Apart from EC-cell endocrine neoplasias, there are variants of mucus-producing endocrine neoplasias and tubular endocrine neoplasias. The first group is represented by the goblet cell carcinoid that is characterized by groups of cells growing in the submucosa centrical around the lumen without forming a distinct tumor. The cell groups contain cells comparable to mature goblet cells in the intestinal mucosa. In these cell groups, immunohistochemical staining for neuroendocrine marker shows positivity. Earlier it was believed that goblet cell carcinoid were less aggressive, although today they are considered to be represented by a spectrum of well-differentiated to poorly differentiated signet ring carcinomas.
Tubular carcinoid is a rare entity and grows in tubular structure in the submucosa almost like an adenocarcinoma. Immunhistochemical neuroendiocrine markers and limited involvement of mucosa generally confirm the diagnosis.
Non-angioinvasive endocrine neoplasias in the appendix vermiform (except for goblet cell carcinoid) less than 2 cm in diameter, not infiltrating mesoappendix or resection borders may be cured by appendectomy.
Colon and rectum
Well-differentiated endocrine tumors appear mostly in the rectum (about 50%) followed by the cecum (20%). EC-cell neoplasia appear more frequently in colon and less frequently in rectum. They are similar to those in well-differentiated endocrine carcinomas with varying malignancy potential depending on size, depth of infiltration and mitiotic count/Ki-67% activity. About 40% demonstrate local spread.

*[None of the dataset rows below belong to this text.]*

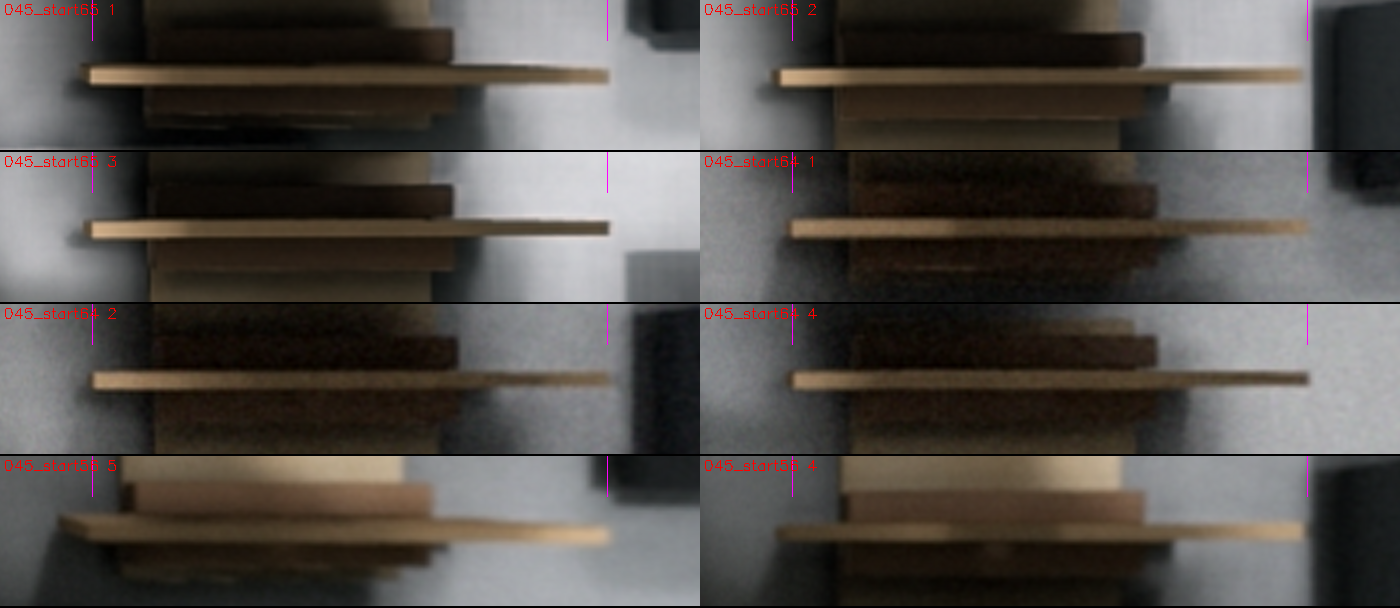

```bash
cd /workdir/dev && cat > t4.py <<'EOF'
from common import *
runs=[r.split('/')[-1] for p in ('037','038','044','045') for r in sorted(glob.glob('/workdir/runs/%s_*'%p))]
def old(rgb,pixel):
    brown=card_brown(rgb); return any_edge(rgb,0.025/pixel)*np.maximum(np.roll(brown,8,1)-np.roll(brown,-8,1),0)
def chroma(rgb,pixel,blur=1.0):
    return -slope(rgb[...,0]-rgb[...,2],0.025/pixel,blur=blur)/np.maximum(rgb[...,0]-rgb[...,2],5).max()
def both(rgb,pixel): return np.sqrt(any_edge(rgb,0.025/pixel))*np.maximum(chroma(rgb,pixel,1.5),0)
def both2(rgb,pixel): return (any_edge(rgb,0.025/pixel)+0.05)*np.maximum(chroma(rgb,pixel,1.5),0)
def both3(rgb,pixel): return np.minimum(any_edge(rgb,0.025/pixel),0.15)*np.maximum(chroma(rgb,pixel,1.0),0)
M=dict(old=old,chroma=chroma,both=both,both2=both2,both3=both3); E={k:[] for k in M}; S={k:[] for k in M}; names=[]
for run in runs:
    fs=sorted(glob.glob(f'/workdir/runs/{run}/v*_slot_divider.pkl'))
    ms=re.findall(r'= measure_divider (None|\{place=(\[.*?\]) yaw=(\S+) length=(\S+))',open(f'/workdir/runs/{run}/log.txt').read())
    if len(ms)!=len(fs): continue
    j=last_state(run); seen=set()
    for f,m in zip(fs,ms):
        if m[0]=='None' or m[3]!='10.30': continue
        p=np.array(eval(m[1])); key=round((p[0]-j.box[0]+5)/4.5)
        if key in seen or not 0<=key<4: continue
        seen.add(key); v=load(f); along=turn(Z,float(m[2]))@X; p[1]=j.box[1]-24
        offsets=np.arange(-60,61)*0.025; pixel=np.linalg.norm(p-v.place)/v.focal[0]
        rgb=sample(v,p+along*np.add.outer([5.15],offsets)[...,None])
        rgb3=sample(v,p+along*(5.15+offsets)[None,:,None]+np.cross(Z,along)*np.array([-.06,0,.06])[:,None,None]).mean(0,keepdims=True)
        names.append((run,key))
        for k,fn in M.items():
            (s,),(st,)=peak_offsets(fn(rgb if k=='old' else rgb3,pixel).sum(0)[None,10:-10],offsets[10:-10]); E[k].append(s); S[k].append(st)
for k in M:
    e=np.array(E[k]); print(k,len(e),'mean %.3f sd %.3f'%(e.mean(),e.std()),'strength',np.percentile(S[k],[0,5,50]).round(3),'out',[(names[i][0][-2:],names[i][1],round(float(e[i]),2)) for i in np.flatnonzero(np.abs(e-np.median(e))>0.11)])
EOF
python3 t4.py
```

L-cell, glucagon-like peptide and PP/PYY-producing tumors often demonstrate a typical trabecular growth pattern and are usually seen in the rectum. When they are smaller than 2 cm in diameter and do not infiltrate muscularis propria they have a benign clinical course. Four of five endocrine tumors in the rectum demonstrate positivity for PSA. Poorly differentiated endocrine neoplasms (small cell carcinoma and large cell endocrine carinoma) rarely appear in colon or rectum.
Endocrine tumors are very rare in the anal canal. Most of them are L-cell type.